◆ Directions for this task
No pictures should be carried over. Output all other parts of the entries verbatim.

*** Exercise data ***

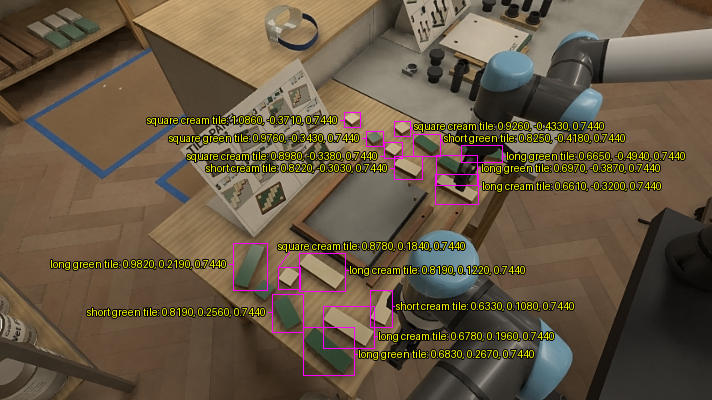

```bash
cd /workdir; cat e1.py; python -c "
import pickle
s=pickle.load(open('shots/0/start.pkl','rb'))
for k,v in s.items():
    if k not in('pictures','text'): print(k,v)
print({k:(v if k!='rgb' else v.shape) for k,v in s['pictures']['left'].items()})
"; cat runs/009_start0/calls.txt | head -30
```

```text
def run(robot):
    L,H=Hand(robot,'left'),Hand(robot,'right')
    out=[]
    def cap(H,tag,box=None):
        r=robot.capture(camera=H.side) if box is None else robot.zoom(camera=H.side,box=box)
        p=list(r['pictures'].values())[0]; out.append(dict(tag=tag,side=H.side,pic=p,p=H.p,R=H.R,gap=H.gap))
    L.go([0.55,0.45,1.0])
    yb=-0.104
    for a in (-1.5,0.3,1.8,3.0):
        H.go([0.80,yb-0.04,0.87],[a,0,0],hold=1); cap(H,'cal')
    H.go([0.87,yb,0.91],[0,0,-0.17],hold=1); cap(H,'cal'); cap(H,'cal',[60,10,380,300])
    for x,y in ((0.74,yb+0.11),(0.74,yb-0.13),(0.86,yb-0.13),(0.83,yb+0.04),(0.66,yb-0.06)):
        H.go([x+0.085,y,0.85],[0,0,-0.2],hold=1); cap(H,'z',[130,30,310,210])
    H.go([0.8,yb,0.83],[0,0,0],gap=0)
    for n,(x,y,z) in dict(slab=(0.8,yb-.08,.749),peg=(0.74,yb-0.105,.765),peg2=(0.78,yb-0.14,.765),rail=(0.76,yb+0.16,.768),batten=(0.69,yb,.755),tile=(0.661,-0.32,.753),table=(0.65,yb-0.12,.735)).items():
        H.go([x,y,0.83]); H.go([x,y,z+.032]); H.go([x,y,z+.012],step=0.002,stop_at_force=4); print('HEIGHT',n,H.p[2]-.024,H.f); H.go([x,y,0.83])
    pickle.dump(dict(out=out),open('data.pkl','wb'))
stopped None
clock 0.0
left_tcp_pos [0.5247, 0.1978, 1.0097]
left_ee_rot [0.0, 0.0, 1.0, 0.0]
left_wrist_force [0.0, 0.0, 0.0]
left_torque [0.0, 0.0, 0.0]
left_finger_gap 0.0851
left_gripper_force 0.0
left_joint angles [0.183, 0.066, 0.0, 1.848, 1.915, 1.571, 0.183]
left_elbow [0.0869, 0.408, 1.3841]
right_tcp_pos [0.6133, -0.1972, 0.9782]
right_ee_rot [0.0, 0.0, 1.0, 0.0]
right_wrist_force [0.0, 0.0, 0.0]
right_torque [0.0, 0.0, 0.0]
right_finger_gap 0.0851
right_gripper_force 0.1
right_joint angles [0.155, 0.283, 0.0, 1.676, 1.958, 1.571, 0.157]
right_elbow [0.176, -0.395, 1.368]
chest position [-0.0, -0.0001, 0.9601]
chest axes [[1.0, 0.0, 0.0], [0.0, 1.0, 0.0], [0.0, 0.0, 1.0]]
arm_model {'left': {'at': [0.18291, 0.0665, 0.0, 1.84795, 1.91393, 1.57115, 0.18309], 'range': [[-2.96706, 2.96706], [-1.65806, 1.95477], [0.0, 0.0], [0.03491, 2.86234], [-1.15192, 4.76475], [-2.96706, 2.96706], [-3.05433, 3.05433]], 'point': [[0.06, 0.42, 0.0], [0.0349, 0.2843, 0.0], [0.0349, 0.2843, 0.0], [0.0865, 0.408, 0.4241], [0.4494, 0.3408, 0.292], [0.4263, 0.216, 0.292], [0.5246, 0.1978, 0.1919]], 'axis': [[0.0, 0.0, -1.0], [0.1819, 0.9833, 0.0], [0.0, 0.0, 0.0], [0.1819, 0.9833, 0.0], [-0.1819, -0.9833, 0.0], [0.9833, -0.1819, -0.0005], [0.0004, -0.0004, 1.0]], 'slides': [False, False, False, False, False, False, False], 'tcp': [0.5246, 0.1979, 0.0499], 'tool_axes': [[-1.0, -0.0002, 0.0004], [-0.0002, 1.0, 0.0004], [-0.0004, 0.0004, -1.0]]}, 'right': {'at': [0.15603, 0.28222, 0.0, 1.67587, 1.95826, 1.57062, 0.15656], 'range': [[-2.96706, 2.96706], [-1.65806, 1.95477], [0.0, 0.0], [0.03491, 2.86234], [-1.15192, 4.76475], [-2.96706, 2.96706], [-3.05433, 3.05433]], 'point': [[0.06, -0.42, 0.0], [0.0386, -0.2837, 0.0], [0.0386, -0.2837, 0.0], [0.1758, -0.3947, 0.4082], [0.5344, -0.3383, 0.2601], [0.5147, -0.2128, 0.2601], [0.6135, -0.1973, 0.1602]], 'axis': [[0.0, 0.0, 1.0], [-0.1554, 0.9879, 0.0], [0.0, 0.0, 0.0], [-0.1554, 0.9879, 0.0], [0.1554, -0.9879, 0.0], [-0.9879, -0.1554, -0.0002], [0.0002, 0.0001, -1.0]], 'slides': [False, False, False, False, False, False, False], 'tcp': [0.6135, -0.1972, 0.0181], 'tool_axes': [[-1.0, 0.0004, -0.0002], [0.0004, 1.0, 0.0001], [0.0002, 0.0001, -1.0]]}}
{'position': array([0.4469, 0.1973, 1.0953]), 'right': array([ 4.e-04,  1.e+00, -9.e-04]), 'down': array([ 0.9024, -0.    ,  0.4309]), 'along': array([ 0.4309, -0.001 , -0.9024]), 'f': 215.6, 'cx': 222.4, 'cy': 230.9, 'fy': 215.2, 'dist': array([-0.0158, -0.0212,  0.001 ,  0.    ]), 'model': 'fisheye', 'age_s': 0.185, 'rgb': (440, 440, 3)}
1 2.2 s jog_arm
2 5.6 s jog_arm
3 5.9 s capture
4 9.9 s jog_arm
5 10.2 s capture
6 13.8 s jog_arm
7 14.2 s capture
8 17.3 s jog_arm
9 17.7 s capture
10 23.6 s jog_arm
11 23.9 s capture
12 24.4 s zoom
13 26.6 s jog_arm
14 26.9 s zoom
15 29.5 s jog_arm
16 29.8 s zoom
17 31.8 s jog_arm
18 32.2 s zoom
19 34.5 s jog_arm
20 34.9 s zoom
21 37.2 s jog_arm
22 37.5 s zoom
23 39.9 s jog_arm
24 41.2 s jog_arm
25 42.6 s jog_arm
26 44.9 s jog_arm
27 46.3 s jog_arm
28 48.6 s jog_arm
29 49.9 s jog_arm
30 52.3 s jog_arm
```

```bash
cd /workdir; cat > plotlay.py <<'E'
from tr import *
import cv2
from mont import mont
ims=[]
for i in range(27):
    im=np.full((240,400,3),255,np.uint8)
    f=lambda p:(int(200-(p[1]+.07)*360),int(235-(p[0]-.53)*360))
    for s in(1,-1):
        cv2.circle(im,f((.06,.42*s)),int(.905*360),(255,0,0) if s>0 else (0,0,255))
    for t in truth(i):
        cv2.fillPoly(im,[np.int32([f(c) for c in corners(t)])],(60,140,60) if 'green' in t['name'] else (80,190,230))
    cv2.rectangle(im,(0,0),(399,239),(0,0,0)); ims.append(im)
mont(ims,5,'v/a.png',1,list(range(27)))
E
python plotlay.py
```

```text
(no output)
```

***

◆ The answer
```bash
cd /workdir; cat e1.py; python -c "
import pickle
s=pickle.load(open('shots/0/start.pkl','rb'))
for k,v in s.items():
    if k not in('pictures','text'): print(k,v)
print({k:(v if k!='rgb' else v.shape) for k,v in s['pictures']['left'].items()})
"; cat runs/009_start0/calls.txt | head -30
```

```text
def run(robot):
    L,H=Hand(robot,'left'),Hand(robot,'right')
    out=[]
    def cap(H,tag,box=None):
        r=robot.capture(camera=H.side) if box is None else robot.zoom(camera=H.side,box=box)
        p=list(r['pictures'].values())[0]; out.append(dict(tag=tag,side=H.side,pic=p,p=H.p,R=H.R,gap=H.gap))
    L.go([0.55,0.45,1.0])
    yb=-0.104
    for a in (-1.5,0.3,1.8,3.0):
        H.go([0.80,yb-0.04,0.87],[a,0,0],hold=1); cap(H,'cal')
    H.go([0.87,yb,0.91],[0,0,-0.17],hold=1); cap(H,'cal'); cap(H,'cal',[60,10,380,300])
    for x,y in ((0.74,yb+0.11),(0.74,yb-0.13),(0.86,yb-0.13),(0.83,yb+0.04),(0.66,yb-0.06)):
        H.go([x+0.085,y,0.85],[0,0,-0.2],hold=1); cap(H,'z',[130,30,310,210])
    H.go([0.8,yb,0.83],[0,0,0],gap=0)
    for n,(x,y,z) in dict(slab=(0.8,yb-.08,.749),peg=(0.74,yb-0.105,.765),peg2=(0.78,yb-0.14,.765),rail=(0.76,yb+0.16,.768),batten=(0.69,yb,.755),tile=(0.661,-0.32,.753),table=(0.65,yb-0.12,.735)).items():
        H.go([x,y,0.83]); H.go([x,y,z+.032]); H.go([x,y,z+.012],step=0.002,stop_at_force=4); print('HEIGHT',n,H.p[2]-.024,H.f); H.go([x,y,0.83])
    pickle.dump(dict(out=out),open('data.pkl','wb'))
stopped None
clock 0.0
left_tcp_pos [0.5247, 0.1978, 1.0097]
left_ee_rot [0.0, 0.0, 1.0, 0.0]
left_wrist_force [0.0, 0.0, 0.0]
left_torque [0.0, 0.0, 0.0]
left_finger_gap 0.0851
left_gripper_force 0.0
left_joint angles [0.183, 0.066, 0.0, 1.848, 1.915, 1.571, 0.183]
left_elbow [0.0869, 0.408, 1.3841]
right_tcp_pos [0.6133, -0.1972, 0.9782]
right_ee_rot [0.0, 0.0, 1.0, 0.0]
right_wrist_force [0.0, 0.0, 0.0]
right_torque [0.0, 0.0, 0.0]
right_finger_gap 0.0851
right_gripper_force 0.1
right_joint angles [0.155, 0.283, 0.0, 1.676, 1.958, 1.571, 0.157]
right_elbow [0.176, -0.395, 1.368]
chest position [-0.0, -0.0001, 0.9601]
chest axes [[1.0, 0.0, 0.0], [0.0, 1.0, 0.0], [0.0, 0.0, 1.0]]
arm_model {'left': {'at': [0.18291, 0.0665, 0.0, 1.84795, 1.91393, 1.57115, 0.18309], 'range': [[-2.96706, 2.96706], [-1.65806, 1.95477], [0.0, 0.0], [0.03491, 2.86234], [-1.15192, 4.76475], [-2.96706, 2.96706], [-3.05433, 3.05433]], 'point': [[0.06, 0.42, 0.0], [0.0349, 0.2843, 0.0], [0.0349, 0.2843, 0.0], [0.0865, 0.408, 0.4241], [0.4494, 0.3408, 0.292], [0.4263, 0.216, 0.292], [0.5246, 0.1978, 0.1919]], 'axis': [[0.0, 0.0, -1.0], [0.1819, 0.9833, 0.0], [0.0, 0.0, 0.0], [0.1819, 0.9833, 0.0], [-0.1819, -0.9833, 0.0], [0.9833, -0.1819, -0.0005], [0.0004, -0.0004, 1.0]], 'slides': [False, False, False, False, False, False, False], 'tcp': [0.5246, 0.1979, 0.0499], 'tool_axes': [[-1.0, -0.0002, 0.0004], [-0.0002, 1.0, 0.0004], [-0.0004, 0.0004, -1.0]]}, 'right': {'at': [0.15603, 0.28222, 0.0, 1.67587, 1.95826, 1.57062, 0.15656], 'range': [[-2.96706, 2.96706], [-1.65806, 1.95477], [0.0, 0.0], [0.03491, 2.86234], [-1.15192, 4.76475], [-2.96706, 2.96706], [-3.05433, 3.05433]], 'point': [[0.06, -0.42, 0.0], [0.0386, -0.2837, 0.0], [0.0386, -0.2837, 0.0], [0.1758, -0.3947, 0.4082], [0.5344, -0.3383, 0.2601], [0.5147, -0.2128, 0.2601], [0.6135, -0.1973, 0.1602]], 'axis': [[0.0, 0.0, 1.0], [-0.1554, 0.9879, 0.0], [0.0, 0.0, 0.0], [-0.1554, 0.9879, 0.0], [0.1554, -0.9879, 0.0], [-0.9879, -0.1554, -0.0002], [0.0002, 0.0001, -1.0]], 'slides': [False, False, False, False, False, False, False], 'tcp': [0.6135, -0.1972, 0.0181], 'tool_axes': [[-1.0, 0.0004, -0.0002], [0.0004, 1.0, 0.0001], [0.0002, 0.0001, -1.0]]}}
{'position': array([0.4469, 0.1973, 1.0953]), 'right': array([ 4.e-04,  1.e+00, -9.e-04]), 'down': array([ 0.9024, -0.    ,  0.4309]), 'along': array([ 0.4309, -0.001 , -0.9024]), 'f': 215.6, 'cx': 222.4, 'cy': 230.9, 'fy': 215.2, 'dist': array([-0.0158, -0.0212,  0.001 ,  0.    ]), 'model': 'fisheye', 'age_s': 0.185, 'rgb': (440, 440, 3)}
1 2.2 s jog_arm
2 5.6 s jog_arm
3 5.9 s capture
4 9.9 s jog_arm
5 10.2 s capture
6 13.8 s jog_arm
7 14.2 s capture
8 17.3 s jog_arm
9 17.7 s capture
10 23.6 s jog_arm
11 23.9 s capture
12 24.4 s zoom
13 26.6 s jog_arm
14 26.9 s zoom
15 29.5 s jog_arm
16 29.8 s zoom
17 31.8 s jog_arm
18 32.2 s zoom
19 34.5 s jog_arm
20 34.9 s zoom
21 37.2 s jog_arm
22 37.5 s zoom
23 39.9 s jog_arm
24 41.2 s jog_arm
25 42.6 s jog_arm
26 44.9 s jog_arm
27 46.3 s jog_arm
28 48.6 s jog_arm
29 49.9 s jog_arm
30 52.3 s jog_arm
```

```bash
cd /workdir; cat > plotlay.py <<'E'
from tr import *
import cv2
from mont import mont
ims=[]
for i in range(27):
    im=np.full((240,400,3),255,np.uint8)
    f=lambda p:(int(200-(p[1]+.07)*360),int(235-(p[0]-.53)*360))
    for s in(1,-1):
        cv2.circle(im,f((.06,.42*s)),int(.905*360),(255,0,0) if s>0 else (0,0,255))
    for t in truth(i):
        cv2.fillPoly(im,[np.int32([f(c) for c in corners(t)])],(60,140,60) if 'green' in t['name'] else (80,190,230))
    cv2.rectangle(im,(0,0),(399,239),(0,0,0)); ims.append(im)
mont(ims,5,'v/a.png',1,list(range(27)))
E
python plotlay.py
```

```text
(no output)
```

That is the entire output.